Sohn: Where is justice in this Rossville death?

Diana Parkinson poses for a portrait on Wednesday, March 7, 2018, in Rossville, Ga., seen from outside her home and framed by the broken window through which her husband, Mark, was shot and killed by a Walker County Sheriff's deputy on the night of Jan. 1 after a family in-law made a false 911 call. Mark walked into his kitchen with a handgun in response to his barking dogs and was shot by an unseen deputy, his wife says. (Staff photo by Doug Strickland)
Diana Parkinson poses for a portrait on Wednesday, March 7, 2018, in Rossville, Ga., seen from outside her home and framed by the broken window through which her husband, Mark, was shot and killed by a Walker County Sheriff's deputy on the night of Jan. 1 after a family in-law made a false 911 call. Mark walked into his kitchen with a handgun in response to his barking dogs and was shot by an unseen deputy, his wife says. (Staff photo by Doug Strickland)

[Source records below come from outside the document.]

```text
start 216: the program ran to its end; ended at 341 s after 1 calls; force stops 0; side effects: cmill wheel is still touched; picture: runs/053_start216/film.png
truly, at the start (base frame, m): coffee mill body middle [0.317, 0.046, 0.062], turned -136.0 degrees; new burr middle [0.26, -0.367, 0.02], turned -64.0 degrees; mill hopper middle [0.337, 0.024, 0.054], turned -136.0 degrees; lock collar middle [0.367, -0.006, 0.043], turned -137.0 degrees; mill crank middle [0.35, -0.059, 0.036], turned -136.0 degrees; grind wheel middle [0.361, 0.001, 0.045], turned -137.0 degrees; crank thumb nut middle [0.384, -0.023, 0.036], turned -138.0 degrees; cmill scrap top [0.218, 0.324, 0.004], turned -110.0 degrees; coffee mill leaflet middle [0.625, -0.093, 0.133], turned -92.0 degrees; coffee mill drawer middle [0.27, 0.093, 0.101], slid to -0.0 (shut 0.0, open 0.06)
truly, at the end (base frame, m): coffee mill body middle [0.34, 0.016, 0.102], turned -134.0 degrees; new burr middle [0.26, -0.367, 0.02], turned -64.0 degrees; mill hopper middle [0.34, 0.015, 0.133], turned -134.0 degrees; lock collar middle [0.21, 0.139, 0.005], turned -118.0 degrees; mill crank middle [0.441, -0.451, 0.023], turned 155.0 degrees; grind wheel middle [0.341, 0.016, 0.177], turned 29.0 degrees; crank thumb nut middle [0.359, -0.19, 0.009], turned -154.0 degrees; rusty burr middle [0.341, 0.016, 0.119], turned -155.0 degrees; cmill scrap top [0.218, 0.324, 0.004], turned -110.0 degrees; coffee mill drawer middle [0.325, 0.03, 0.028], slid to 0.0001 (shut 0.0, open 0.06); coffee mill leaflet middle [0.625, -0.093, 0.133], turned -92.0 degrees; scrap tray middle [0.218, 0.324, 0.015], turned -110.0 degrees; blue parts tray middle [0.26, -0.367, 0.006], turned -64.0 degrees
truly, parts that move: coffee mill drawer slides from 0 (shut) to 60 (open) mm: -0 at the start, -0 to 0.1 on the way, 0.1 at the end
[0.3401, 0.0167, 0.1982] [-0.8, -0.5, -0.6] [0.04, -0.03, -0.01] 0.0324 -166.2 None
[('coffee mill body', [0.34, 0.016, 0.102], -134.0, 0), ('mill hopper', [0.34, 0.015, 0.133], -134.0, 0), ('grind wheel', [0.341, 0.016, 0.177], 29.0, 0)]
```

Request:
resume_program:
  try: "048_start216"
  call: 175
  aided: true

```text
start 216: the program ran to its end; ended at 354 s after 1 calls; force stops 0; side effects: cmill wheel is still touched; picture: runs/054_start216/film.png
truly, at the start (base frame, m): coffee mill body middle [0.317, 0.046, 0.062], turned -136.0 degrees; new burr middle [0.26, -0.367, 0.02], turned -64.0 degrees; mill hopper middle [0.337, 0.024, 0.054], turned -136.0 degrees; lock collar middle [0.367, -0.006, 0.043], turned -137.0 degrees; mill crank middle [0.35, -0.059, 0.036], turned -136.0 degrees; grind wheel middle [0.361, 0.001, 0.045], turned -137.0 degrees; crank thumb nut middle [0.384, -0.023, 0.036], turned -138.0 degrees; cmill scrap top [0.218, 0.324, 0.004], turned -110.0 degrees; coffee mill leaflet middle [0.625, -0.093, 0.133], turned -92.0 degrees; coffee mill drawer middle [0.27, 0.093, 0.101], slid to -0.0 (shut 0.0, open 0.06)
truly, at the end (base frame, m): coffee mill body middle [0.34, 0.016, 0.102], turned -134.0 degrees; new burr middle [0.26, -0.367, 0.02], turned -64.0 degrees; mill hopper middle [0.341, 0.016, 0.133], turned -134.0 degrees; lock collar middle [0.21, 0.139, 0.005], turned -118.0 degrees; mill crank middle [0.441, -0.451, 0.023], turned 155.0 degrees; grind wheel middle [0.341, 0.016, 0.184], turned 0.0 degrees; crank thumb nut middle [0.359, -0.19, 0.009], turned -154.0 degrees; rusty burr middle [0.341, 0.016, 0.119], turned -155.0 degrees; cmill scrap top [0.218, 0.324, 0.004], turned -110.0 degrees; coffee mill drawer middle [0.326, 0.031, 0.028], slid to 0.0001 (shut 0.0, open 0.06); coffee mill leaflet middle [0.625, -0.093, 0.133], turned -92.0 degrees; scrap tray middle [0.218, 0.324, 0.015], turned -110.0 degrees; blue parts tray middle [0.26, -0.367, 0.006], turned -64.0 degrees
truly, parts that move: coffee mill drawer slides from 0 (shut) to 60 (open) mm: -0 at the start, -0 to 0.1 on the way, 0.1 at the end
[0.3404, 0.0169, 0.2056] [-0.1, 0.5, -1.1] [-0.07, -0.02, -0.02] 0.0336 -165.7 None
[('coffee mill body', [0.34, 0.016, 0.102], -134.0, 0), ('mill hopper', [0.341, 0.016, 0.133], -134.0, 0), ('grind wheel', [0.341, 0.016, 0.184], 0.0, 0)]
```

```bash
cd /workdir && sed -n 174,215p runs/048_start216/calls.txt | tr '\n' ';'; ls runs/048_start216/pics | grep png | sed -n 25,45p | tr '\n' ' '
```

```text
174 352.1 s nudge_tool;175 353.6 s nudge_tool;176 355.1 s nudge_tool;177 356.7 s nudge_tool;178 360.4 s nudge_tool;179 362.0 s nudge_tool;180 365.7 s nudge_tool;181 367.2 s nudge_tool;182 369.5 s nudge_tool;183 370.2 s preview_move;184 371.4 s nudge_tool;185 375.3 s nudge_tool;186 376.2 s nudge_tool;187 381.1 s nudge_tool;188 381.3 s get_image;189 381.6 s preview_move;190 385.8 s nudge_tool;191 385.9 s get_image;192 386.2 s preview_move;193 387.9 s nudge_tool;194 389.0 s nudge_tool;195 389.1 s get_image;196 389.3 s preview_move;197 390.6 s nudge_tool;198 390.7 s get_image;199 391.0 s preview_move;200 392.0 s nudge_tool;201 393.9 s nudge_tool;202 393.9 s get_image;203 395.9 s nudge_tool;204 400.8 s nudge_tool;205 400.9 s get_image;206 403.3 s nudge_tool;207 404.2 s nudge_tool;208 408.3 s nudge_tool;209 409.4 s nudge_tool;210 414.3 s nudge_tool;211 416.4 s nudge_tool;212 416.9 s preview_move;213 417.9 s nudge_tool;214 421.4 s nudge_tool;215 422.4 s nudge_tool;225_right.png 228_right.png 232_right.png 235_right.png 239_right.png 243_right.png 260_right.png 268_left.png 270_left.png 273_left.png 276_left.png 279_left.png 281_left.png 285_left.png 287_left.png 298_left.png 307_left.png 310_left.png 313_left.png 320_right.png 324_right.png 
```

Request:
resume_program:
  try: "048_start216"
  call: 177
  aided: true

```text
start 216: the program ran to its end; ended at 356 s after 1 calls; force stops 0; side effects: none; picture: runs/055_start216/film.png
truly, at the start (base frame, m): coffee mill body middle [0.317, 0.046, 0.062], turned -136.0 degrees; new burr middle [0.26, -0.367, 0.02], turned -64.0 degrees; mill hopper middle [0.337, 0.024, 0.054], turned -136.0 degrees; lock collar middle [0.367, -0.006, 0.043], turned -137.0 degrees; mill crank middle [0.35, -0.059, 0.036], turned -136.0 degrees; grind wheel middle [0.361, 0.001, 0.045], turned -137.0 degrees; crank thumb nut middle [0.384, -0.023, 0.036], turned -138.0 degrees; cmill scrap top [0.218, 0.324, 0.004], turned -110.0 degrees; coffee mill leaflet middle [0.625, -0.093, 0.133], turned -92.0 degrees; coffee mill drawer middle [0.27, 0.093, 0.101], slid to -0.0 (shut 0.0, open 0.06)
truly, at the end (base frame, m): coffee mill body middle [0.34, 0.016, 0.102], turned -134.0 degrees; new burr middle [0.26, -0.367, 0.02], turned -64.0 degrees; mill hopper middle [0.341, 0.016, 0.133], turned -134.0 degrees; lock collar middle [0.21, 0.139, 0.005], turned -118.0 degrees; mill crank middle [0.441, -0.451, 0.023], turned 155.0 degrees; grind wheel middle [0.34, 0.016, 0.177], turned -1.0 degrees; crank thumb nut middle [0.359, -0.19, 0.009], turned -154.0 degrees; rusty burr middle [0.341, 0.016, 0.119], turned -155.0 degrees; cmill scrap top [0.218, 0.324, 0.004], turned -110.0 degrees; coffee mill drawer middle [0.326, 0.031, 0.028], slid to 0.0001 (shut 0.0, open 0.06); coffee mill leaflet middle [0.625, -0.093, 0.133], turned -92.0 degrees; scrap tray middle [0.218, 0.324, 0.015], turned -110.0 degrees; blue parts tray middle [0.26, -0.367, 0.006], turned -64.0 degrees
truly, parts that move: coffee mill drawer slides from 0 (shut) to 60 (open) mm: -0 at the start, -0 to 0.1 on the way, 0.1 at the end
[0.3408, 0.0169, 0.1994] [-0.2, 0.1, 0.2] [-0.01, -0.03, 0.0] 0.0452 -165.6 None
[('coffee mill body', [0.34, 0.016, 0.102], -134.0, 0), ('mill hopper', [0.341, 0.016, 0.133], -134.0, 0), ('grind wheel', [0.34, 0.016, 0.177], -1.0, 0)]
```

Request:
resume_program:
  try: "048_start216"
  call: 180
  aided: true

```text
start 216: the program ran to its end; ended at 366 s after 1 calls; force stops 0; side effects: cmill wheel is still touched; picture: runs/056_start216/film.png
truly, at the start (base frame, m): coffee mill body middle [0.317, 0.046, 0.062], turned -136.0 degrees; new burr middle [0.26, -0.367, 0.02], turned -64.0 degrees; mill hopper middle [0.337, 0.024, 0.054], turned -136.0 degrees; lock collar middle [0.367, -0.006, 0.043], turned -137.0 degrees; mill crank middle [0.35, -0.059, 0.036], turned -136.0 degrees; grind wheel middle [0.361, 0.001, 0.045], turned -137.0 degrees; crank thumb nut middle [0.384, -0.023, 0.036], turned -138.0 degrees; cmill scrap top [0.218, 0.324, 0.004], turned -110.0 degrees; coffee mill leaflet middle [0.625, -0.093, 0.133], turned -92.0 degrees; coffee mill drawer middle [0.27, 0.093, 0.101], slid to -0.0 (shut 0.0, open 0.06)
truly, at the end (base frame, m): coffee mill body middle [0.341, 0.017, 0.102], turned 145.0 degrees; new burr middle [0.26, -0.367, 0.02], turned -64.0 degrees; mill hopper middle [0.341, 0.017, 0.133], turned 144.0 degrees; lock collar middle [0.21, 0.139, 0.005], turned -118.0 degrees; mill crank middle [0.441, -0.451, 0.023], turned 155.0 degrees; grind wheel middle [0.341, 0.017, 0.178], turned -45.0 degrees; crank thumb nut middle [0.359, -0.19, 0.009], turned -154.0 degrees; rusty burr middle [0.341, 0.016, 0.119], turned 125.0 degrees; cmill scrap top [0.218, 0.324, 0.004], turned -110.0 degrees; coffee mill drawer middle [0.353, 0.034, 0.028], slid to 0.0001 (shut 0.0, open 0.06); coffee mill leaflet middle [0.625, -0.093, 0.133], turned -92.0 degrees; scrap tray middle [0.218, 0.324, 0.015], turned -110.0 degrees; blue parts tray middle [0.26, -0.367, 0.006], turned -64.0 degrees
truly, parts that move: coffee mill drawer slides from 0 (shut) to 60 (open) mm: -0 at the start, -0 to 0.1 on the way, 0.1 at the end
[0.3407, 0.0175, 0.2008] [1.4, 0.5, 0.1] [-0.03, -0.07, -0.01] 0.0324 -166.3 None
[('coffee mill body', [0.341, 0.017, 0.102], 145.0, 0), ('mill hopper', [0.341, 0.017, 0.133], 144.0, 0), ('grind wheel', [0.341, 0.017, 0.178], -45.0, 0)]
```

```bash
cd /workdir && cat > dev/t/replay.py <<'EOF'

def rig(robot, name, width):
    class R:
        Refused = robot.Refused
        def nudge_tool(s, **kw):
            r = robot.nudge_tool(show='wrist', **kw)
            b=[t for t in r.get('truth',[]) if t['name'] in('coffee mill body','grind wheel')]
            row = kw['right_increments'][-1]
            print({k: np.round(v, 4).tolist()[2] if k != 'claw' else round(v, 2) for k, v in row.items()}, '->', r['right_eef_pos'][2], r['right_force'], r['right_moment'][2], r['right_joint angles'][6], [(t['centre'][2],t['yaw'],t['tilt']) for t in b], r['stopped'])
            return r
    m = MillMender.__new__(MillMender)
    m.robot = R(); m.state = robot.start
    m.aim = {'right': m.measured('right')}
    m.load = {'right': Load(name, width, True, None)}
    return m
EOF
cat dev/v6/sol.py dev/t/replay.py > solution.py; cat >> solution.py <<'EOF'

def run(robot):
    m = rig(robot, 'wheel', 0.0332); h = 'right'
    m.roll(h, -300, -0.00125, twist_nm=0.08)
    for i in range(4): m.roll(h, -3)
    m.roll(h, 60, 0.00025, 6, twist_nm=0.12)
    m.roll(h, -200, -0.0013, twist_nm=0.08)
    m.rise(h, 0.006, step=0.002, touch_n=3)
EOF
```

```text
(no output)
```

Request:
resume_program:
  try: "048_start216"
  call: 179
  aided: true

There would seem to be no rational explanation for why neither law enforcement nor the family of a man fatally shot by police in his own Rossville, Ga., home was notified to be in court recently when charges were dismissed against the 66-year-old woman who made a false report to 911 - bringing the police to the innocent man's home in first place.

Police say Dorothy Marie Gass lied to a 911 dispatcher at 2:52 a.m. on Jan. 1, telling the dispatcher that her daughter-in-law, Amy Gass, had threatened to kill her children and herself. When Walker County Sheriff's deputies responded to a home in Rossville where Amy was living with her parents, they shot and killed Amy Gass' father, Mark Parkinson, who had walked into his kitchen with a handgun to see why his dogs were barking in the middle of the night

Seeing the gun, Deputy John Chandler shot through the window from the porch and killed the retired hospice nurse. (The officer has not been charged, and Lookout Mountain Judicial Circuit District Attorney Herbert "Buzz" Franklin will ask a grand jury on Sept. 4 to consider the facts of the shooting and decide Chandler's fate.)

At the time of the call, Amy Gass was in the middle of a custody battle with Dorothy Gass' son, Stephen. According to Dorothy Gass' arrest warrant affidavit, she told 911 she had just received a threatening call from Amy Gass, but the GBI, which is investigating the police shooting, said phone records show Amy Gass did not call Dorothy Gass that morning.

Diana Parkinson, Mark Parkinson's widow, learned about the dismissal last week when she met with Franklin. Her attorney, Jason Thompson, said Franklin appeared "embarrassed."

Likewise, there would seem to be no rational explanation for why the judge who dismissed Dorothy Gass' misdemeanor charge, along with the State Court Solicitor Pat Clements who would have prosecuted Dorothy Gass, claimed not to know the case involved a police-involved fatality.

Mullinax told Times Free Press reporter Tyler Jett on Friday: "I do hundreds of cases. That name doesn't ring a bell. I don't know anything about it." And Clements, incredulously, said to Jett: "A man ended up dead?"

Diana Parkinson's attorney aptly labeled the comments malarkey.

"That's a small county," Thompson said. "I have friends across the state who know about this case. For them to say, 'What's that? I don't know what that is.' That's a load of crap."

It would seem so. All of Walker County's population is less than 69,000 - about one sixth that of Hamilton County. This case - a false call to 911 that led to a police shooting in any size community - would be a top-of-the-mind case to a competent law enforcement agency and the personnel of the county's lower courts where the case was to be heard.

The Parkinsons are entitled to justice, not incompetence.